— Может, — сказал я, — он перевоспитался, за тысячи лет заключения-то?
— Ага, и поэтому настоятель так орал, когда до него дотронулся. Узрел все великолепие его перевоспитанности. Надеюсь, он просто умрет, типа, соберет свою расхристанную душу и, наконец, спокойно отправится в загробный мир. Таосань и так история та еще досталась, тут только спятившего владыки-палача не хватало.
— Акимыч уверен, что Хохен раскается и станет хорошим персонажем, — сказал я.
— Акимыч — добряк, он всех по себе судит.
Я взглянул на дорогу, где Акимыч как раз показывал Гусу знаменитую танцующую походку воздушных фехтовальщиков, которая в его исполнении не вызывала особого восторга перед этим классом.

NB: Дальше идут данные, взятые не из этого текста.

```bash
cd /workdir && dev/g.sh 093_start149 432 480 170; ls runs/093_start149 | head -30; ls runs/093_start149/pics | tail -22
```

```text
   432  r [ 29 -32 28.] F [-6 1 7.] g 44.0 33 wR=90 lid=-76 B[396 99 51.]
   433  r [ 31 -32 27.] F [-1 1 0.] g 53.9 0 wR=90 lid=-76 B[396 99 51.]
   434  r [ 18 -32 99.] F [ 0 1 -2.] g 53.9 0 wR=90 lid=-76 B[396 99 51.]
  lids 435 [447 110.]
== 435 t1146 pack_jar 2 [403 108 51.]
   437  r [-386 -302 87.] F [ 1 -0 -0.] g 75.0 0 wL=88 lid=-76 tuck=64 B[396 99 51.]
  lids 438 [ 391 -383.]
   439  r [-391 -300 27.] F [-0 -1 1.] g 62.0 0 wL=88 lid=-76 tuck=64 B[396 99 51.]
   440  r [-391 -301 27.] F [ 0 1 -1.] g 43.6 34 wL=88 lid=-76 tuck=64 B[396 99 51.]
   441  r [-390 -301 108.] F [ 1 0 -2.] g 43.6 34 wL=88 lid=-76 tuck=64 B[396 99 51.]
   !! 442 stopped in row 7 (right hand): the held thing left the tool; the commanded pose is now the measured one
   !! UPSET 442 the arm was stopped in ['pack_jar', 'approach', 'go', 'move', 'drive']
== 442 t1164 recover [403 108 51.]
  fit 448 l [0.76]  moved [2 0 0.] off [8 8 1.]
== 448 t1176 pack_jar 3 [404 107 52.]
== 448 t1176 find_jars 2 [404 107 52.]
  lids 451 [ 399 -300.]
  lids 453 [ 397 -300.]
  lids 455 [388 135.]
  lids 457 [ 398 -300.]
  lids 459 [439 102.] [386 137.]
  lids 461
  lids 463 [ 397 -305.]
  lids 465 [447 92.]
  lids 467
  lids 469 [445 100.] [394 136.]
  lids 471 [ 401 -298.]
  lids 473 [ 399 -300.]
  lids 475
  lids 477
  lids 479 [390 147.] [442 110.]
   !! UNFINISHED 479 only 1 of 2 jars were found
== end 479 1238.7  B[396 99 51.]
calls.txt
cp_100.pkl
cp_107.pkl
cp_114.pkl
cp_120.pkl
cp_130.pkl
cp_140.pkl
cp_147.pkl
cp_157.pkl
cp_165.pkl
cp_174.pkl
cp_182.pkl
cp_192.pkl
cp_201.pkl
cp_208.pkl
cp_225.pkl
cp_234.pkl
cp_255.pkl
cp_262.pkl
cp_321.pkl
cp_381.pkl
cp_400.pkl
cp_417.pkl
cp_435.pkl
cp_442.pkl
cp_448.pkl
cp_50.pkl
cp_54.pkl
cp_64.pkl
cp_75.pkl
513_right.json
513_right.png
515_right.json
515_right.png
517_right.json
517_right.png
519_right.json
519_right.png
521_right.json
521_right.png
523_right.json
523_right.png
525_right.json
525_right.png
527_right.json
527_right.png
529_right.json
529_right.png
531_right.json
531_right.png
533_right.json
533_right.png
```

— А ты знаешь, как он в реальности выглядит? — спросила Ева.
— Кто, Хохен?
— Да при чем тут Хохен! Акимыч. Я, когда на его странице фотки посмотрела, прямо в шоке была. Ты знаешь, кто такой Марлон Брандо?
— Нет. Певец какой-то?
— Почти угадал. Неважно. Дефолтный тип мужчины. И чтобы мужик с такой рожей и фигурой взялся играть такой курнопястой козявкой…
— Тут многие внешность изменяют.
— Не в ту сторону изменяют.
Я еще раз посмотрел на Акимыча.
— Мне кажется, ему все равно, как он выглядит. Он вообще о себе очень мало думает.
— Да, — сказала Ева, — и это в нем самое лучшее. Слушай, ты случайно в лесу башкой в улей не попадал, что над тобой все время эти бабочки вьются? Утром я проснулась, а у тебя прямо на носу одна сидит.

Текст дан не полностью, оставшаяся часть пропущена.